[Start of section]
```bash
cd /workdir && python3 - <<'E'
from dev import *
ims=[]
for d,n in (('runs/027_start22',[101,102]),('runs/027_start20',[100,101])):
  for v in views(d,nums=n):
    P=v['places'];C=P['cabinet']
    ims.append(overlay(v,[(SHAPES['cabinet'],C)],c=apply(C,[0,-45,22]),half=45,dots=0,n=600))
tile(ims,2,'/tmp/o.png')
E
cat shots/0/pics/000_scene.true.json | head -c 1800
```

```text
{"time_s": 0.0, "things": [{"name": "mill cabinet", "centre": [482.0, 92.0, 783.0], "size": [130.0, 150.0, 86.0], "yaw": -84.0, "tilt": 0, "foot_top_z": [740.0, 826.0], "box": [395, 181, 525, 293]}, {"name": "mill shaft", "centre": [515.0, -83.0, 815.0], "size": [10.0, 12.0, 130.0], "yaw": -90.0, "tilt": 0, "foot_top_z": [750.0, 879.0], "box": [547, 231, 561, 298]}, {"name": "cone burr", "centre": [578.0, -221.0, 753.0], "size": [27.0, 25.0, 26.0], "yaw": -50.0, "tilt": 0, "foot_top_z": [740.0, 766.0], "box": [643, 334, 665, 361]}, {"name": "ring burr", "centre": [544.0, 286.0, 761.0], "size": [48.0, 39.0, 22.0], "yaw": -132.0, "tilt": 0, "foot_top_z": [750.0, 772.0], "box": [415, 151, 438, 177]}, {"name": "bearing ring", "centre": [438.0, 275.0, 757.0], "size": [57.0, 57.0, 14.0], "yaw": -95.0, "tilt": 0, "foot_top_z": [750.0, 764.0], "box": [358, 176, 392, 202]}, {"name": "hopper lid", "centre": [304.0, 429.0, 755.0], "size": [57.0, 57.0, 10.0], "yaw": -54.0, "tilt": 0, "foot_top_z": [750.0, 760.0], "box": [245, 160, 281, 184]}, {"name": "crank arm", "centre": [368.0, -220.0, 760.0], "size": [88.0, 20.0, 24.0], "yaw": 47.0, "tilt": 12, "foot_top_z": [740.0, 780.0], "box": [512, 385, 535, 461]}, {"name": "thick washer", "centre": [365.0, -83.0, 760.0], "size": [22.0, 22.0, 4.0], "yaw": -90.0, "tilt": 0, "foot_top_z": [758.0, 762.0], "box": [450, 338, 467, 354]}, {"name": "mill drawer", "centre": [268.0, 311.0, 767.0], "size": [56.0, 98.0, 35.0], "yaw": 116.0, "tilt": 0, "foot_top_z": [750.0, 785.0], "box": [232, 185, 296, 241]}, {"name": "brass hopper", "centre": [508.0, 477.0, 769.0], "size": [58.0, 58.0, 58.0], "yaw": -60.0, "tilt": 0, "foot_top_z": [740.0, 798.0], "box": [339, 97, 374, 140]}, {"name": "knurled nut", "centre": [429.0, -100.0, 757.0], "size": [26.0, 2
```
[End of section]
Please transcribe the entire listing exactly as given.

```bash
cd /workdir && python3 - <<'E'
from dev import *
ims=[]
for d,n in (('runs/027_start22',[101,102]),('runs/027_start20',[100,101])):
  for v in views(d,nums=n):
    P=v['places'];C=P['cabinet']
    ims.append(overlay(v,[(SHAPES['cabinet'],C)],c=apply(C,[0,-45,22]),half=45,dots=0,n=600))
tile(ims,2,'/tmp/o.png')
E
cat shots/0/pics/000_scene.true.json | head -c 1800
```

```text
{"time_s": 0.0, "things": [{"name": "mill cabinet", "centre": [482.0, 92.0, 783.0], "size": [130.0, 150.0, 86.0], "yaw": -84.0, "tilt": 0, "foot_top_z": [740.0, 826.0], "box": [395, 181, 525, 293]}, {"name": "mill shaft", "centre": [515.0, -83.0, 815.0], "size": [10.0, 12.0, 130.0], "yaw": -90.0, "tilt": 0, "foot_top_z": [750.0, 879.0], "box": [547, 231, 561, 298]}, {"name": "cone burr", "centre": [578.0, -221.0, 753.0], "size": [27.0, 25.0, 26.0], "yaw": -50.0, "tilt": 0, "foot_top_z": [740.0, 766.0], "box": [643, 334, 665, 361]}, {"name": "ring burr", "centre": [544.0, 286.0, 761.0], "size": [48.0, 39.0, 22.0], "yaw": -132.0, "tilt": 0, "foot_top_z": [750.0, 772.0], "box": [415, 151, 438, 177]}, {"name": "bearing ring", "centre": [438.0, 275.0, 757.0], "size": [57.0, 57.0, 14.0], "yaw": -95.0, "tilt": 0, "foot_top_z": [750.0, 764.0], "box": [358, 176, 392, 202]}, {"name": "hopper lid", "centre": [304.0, 429.0, 755.0], "size": [57.0, 57.0, 10.0], "yaw": -54.0, "tilt": 0, "foot_top_z": [750.0, 760.0], "box": [245, 160, 281, 184]}, {"name": "crank arm", "centre": [368.0, -220.0, 760.0], "size": [88.0, 20.0, 24.0], "yaw": 47.0, "tilt": 12, "foot_top_z": [740.0, 780.0], "box": [512, 385, 535, 461]}, {"name": "thick washer", "centre": [365.0, -83.0, 760.0], "size": [22.0, 22.0, 4.0], "yaw": -90.0, "tilt": 0, "foot_top_z": [758.0, 762.0], "box": [450, 338, 467, 354]}, {"name": "mill drawer", "centre": [268.0, 311.0, 767.0], "size": [56.0, 98.0, 35.0], "yaw": 116.0, "tilt": 0, "foot_top_z": [750.0, 785.0], "box": [232, 185, 296, 241]}, {"name": "brass hopper", "centre": [508.0, 477.0, 769.0], "size": [58.0, 58.0, 58.0], "yaw": -60.0, "tilt": 0, "foot_top_z": [740.0, 798.0], "box": [339, 97, 374, 140]}, {"name": "knurled nut", "centre": [429.0, -100.0, 757.0], "size": [26.0, 2
```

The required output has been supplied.